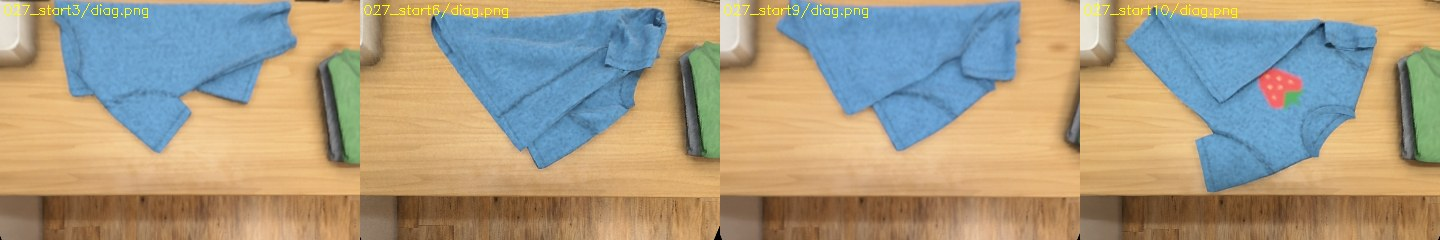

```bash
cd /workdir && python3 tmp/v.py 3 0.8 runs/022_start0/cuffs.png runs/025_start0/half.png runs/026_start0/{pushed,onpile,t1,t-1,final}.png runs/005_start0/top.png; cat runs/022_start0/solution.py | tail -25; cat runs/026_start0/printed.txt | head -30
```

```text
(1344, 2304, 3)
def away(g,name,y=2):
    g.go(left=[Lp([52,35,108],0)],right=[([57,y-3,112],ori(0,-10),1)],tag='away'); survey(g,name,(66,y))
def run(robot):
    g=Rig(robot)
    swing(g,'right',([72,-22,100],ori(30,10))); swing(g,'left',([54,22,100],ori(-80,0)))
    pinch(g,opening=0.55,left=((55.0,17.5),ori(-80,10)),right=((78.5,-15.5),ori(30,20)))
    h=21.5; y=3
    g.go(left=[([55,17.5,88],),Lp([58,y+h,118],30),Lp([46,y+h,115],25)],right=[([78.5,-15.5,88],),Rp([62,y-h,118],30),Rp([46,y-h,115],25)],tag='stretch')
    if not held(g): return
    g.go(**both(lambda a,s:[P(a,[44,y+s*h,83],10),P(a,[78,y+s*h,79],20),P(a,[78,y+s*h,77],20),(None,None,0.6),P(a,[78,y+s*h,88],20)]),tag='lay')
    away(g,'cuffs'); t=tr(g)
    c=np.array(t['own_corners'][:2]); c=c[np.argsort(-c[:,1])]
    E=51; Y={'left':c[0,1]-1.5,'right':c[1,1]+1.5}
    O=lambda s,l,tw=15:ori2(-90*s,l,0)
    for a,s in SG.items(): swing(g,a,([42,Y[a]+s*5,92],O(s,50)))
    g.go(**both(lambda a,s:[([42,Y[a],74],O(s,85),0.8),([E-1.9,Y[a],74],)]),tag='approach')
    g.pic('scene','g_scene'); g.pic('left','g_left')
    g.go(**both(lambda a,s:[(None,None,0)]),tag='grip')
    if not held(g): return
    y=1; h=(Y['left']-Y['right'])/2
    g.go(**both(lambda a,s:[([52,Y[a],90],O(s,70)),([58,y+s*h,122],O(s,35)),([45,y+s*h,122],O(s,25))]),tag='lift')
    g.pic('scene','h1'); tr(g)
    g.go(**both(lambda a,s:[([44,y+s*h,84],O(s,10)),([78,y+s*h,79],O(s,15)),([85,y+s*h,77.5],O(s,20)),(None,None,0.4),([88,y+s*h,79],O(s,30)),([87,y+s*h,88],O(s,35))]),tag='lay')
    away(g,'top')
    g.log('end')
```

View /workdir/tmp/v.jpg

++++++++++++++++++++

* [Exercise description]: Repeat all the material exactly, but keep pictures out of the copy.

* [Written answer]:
```bash
cd /workdir && python3 tmp/v.py 3 0.8 runs/022_start0/cuffs.png runs/025_start0/half.png runs/026_start0/{pushed,onpile,t1,t-1,final}.png runs/005_start0/top.png; cat runs/022_start0/solution.py | tail -25; cat runs/026_start0/printed.txt | head -30
```

```text
(1344, 2304, 3)
def away(g,name,y=2):
    g.go(left=[Lp([52,35,108],0)],right=[([57,y-3,112],ori(0,-10),1)],tag='away'); survey(g,name,(66,y))
def run(robot):
    g=Rig(robot)
    swing(g,'right',([72,-22,100],ori(30,10))); swing(g,'left',([54,22,100],ori(-80,0)))
    pinch(g,opening=0.55,left=((55.0,17.5),ori(-80,10)),right=((78.5,-15.5),ori(30,20)))
    h=21.5; y=3
    g.go(left=[([55,17.5,88],),Lp([58,y+h,118],30),Lp([46,y+h,115],25)],right=[([78.5,-15.5,88],),Rp([62,y-h,118],30),Rp([46,y-h,115],25)],tag='stretch')
    if not held(g): return
    g.go(**both(lambda a,s:[P(a,[44,y+s*h,83],10),P(a,[78,y+s*h,79],20),P(a,[78,y+s*h,77],20),(None,None,0.6),P(a,[78,y+s*h,88],20)]),tag='lay')
    away(g,'cuffs'); t=tr(g)
    c=np.array(t['own_corners'][:2]); c=c[np.argsort(-c[:,1])]
    E=51; Y={'left':c[0,1]-1.5,'right':c[1,1]+1.5}
    O=lambda s,l,tw=15:ori2(-90*s,l,0)
    for a,s in SG.items(): swing(g,a,([42,Y[a]+s*5,92],O(s,50)))
    g.go(**both(lambda a,s:[([42,Y[a],74],O(s,85),0.8),([E-1.9,Y[a],74],)]),tag='approach')
    g.pic('scene','g_scene'); g.pic('left','g_left')
    g.go(**both(lambda a,s:[(None,None,0)]),tag='grip')
    if not held(g): return
    y=1; h=(Y['left']-Y['right'])/2
    g.go(**both(lambda a,s:[([52,Y[a],90],O(s,70)),([58,y+s*h,122],O(s,35)),([45,y+s*h,122],O(s,25))]),tag='lift')
    g.pic('scene','h1'); tr(g)
    g.go(**both(lambda a,s:[([44,y+s*h,84],O(s,10)),([78,y+s*h,79],O(s,15)),([85,y+s*h,77.5],O(s,20)),(None,None,0.4),([88,y+s*h,79],O(s,30)),([87,y+s*h,88],O(s,35))]),tag='lay')
    away(g,'top')
    g.log('end')
```

View /workdir/tmp/v.jpg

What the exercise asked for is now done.